We brew what we like and who cares nobody else likes it, all that matters that I do since I have to drink it.... LOL

No news to you @bracconiere, say this for others reading this. I make rauchbier that's kinda "meh" to most people cause it's such an obscure beer. But it's my obscure beer from my grain bag and smoker. Truth be told I rarely make the same beer twice. The exception are these rauch biers as lately, but made with a different smoke. Pecan being the last.
 
It looks like a pretty solid recipe except I'm not sure I would enjoy 49 IBU's in a 1.000 FG beer. Since I've never tried anything like that, I'll withhold judgement until I do though.
A beer like a triple or saison are close to that high IBU and dry. Triple being more bitter, saison being dry.
 
Is that a good beer? (no disrespect intended) I can't tell from the recipe.

I don't ever brew the same thing twice....so your guess is as good as mine...

It looks like a pretty solid recipe except I'm not sure I would enjoy 49 IBU's in a 1.000 FG beer. Since I've never tried anything like that, I'll withhold judgement until I do though.

I find the dark grain makes up for the low FG....i'd say it's just a simple dark beer....
 
Ive never had a Milwaukees Best...what makes you think Im going for cheap beer anyway. whatever floats your boat dude.

maybe not you but the OP is, he wanted to know how much sucrose he could get away with to cut costs, i've used about 75%, got a drinkable beer, then i thought better and started using 5lb bags of flour instead...
 
anoother good cost cutting measure would be to buy a 20lb bag of white rice for 8 bucks and do a cereal mash....

I've made a 100% rice beer with enzymes...and A LOT of rice hulls, from the garden center...a 20lb bag of rice will get you a 7% 10 gal batch...
 
maybe not you but the OP is, he wanted to know how much sucrose he could get away with to cut costs, i've used about 75%, got a drinkable beer, then i thought better and started using 5lb bags of flour instead...
Thats fine but at that point you're not making "beer" anymore, you're making more like a sugar shine just not distilling it. which is why the moonshiners did that , it was prohibition , sugar was cheap ,a little corn ,corn meal ,rye ,barley, or rice was available and once mashed you could still feed the cattle with it ,easy disposal .Cheap and easy to turn around for a few bucks tax free.
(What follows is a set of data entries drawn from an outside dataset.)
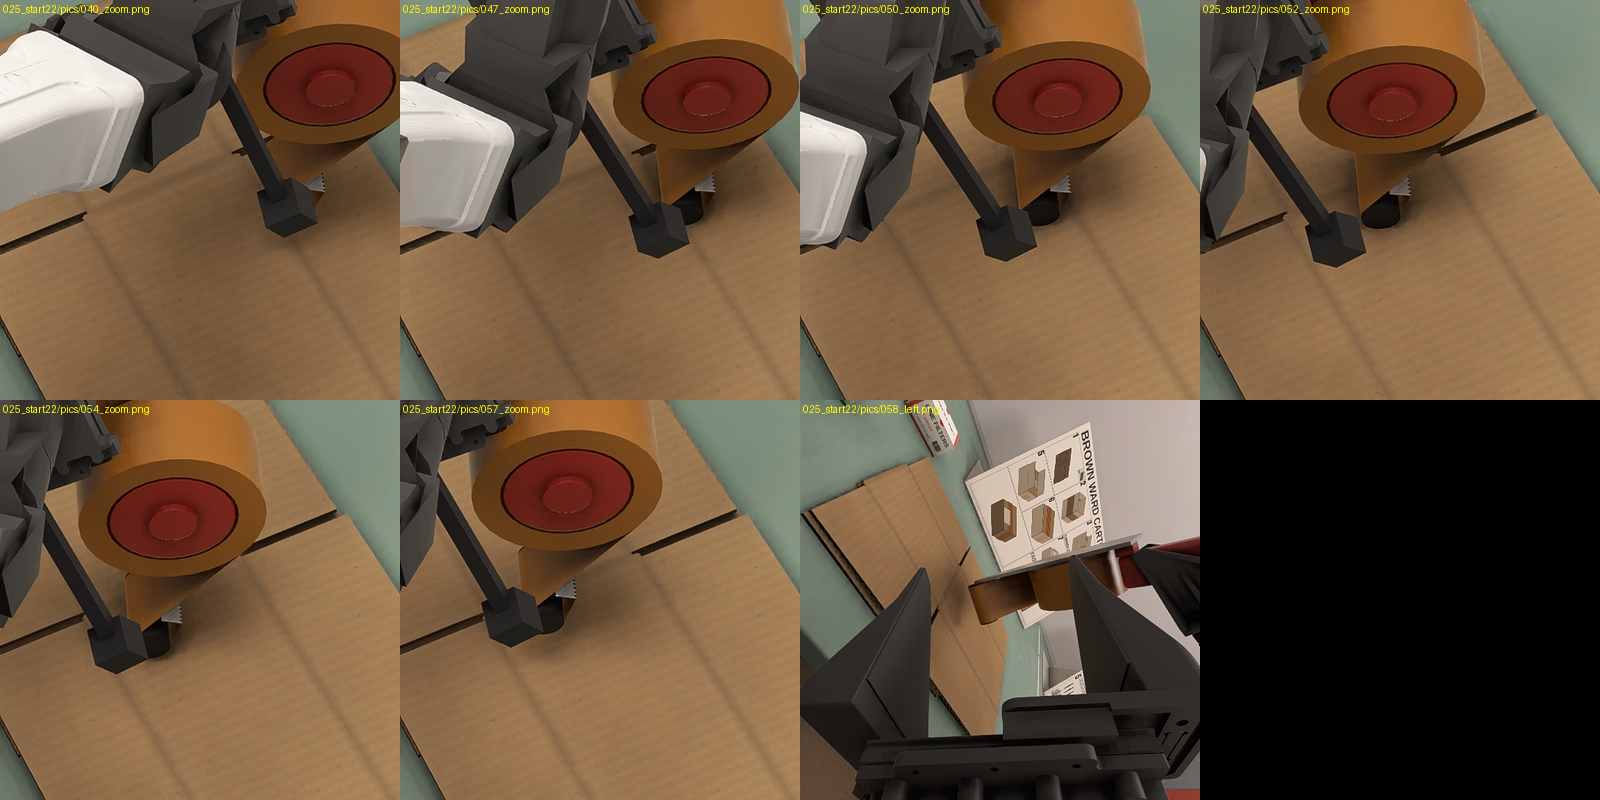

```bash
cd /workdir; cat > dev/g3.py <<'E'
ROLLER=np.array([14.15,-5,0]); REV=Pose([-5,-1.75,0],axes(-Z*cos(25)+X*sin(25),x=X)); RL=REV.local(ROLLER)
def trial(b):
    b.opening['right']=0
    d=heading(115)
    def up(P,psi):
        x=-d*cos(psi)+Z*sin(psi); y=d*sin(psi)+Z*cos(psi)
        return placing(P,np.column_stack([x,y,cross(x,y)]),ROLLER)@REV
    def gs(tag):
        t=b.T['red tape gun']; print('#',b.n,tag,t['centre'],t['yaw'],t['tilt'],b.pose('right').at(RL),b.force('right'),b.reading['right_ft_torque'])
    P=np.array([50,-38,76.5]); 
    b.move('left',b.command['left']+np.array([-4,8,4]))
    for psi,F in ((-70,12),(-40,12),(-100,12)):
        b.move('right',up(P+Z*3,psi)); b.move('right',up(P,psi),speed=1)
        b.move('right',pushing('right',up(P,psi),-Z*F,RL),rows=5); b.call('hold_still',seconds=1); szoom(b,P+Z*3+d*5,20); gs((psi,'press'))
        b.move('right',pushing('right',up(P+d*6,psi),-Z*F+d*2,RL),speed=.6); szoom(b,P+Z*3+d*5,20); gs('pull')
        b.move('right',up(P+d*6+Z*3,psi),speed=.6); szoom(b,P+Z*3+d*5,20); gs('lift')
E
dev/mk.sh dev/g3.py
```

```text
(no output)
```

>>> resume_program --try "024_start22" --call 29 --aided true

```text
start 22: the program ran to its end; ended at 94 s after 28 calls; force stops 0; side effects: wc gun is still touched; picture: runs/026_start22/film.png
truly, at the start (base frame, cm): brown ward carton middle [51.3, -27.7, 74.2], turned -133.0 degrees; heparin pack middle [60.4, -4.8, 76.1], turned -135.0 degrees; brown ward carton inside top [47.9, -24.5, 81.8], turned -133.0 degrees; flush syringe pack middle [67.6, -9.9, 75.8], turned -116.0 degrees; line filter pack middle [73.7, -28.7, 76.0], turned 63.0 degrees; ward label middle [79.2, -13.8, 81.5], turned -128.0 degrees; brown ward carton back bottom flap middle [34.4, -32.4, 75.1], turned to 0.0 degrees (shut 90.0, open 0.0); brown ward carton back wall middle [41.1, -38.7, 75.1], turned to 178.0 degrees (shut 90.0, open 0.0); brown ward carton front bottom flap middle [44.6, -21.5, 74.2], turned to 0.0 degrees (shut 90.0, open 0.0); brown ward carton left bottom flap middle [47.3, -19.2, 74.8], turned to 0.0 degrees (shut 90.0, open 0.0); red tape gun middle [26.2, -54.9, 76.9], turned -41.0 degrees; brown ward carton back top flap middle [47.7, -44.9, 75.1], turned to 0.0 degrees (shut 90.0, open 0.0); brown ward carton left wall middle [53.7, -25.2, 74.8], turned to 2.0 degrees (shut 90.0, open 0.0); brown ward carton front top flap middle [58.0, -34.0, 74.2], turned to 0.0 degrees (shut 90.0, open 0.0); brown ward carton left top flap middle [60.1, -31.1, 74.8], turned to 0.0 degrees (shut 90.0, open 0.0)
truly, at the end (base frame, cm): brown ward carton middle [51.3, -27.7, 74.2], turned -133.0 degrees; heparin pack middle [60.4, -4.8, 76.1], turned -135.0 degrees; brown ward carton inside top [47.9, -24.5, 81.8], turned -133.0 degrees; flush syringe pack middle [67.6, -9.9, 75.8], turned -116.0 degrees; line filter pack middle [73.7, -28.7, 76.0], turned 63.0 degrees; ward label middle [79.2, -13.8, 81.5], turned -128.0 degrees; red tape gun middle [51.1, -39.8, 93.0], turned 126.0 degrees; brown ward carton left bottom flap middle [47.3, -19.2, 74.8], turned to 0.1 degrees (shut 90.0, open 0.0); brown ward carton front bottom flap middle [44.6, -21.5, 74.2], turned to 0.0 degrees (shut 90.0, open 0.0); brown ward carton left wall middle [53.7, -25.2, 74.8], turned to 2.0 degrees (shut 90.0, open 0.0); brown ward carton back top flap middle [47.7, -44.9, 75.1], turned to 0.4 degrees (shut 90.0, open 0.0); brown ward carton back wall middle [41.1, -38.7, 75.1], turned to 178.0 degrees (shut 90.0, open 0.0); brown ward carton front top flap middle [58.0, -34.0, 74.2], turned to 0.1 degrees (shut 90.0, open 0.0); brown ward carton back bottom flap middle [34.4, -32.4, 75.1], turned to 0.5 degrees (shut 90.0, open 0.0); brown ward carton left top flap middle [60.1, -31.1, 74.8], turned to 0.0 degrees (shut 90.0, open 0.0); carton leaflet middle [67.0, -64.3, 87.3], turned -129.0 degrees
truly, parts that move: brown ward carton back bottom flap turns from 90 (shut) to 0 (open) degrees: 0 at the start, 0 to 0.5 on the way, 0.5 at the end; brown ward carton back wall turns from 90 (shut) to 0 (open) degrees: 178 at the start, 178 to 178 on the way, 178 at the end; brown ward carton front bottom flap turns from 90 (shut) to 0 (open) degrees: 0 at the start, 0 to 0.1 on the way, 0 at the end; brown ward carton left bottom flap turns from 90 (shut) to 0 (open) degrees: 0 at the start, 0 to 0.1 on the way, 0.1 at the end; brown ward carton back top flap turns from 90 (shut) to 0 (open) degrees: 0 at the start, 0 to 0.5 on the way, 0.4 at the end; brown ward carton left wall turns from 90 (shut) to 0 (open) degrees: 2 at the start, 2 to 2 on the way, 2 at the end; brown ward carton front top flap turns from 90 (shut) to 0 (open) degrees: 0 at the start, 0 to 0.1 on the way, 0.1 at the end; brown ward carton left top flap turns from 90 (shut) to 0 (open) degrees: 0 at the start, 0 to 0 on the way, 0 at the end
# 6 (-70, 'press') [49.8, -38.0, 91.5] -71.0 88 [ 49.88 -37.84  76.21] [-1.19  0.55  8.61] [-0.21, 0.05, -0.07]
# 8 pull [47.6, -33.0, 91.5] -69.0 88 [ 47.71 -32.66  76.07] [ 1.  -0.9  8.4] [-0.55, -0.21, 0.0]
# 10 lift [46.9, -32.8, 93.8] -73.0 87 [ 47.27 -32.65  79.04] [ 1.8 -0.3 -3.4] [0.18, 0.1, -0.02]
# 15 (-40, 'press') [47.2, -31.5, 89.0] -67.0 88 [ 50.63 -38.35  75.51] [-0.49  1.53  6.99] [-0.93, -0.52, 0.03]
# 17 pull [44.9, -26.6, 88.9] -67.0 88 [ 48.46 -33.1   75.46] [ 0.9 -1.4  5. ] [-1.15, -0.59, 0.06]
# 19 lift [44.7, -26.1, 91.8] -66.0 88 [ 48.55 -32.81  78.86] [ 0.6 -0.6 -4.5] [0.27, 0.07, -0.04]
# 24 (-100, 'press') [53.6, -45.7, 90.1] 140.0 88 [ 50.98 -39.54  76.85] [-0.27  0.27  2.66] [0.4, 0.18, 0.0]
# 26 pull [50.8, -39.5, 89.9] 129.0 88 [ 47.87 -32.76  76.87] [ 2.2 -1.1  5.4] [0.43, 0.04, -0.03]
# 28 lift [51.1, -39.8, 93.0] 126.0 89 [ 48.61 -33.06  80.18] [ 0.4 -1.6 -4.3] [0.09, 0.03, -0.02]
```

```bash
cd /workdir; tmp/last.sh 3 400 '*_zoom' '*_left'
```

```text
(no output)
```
As long as the feds didn't find you first.
 
Thats fine but at that point you're not making "beer" anymore, you're making more like a sugar shine just not distilling it. which is why the moonshiners did that , it was prohibition , sugar was cheap ,a little corn ,corn meal ,rye ,barley, or rice was available and once mashed you could still feed the cattle with it ,easy disposal .Cheap and easy to turn around for a few bucks tax free. As long as the feds didn't find you first.

yes...That was the question though...And i've done 10 gal batches with 8-9 pounds of grain and like 10-12 lbs sucrose, and they came out, decent enough to drink...(by my standards anyway, which we know are low)
 
i'd have to disagree...this is what i'm brewing today...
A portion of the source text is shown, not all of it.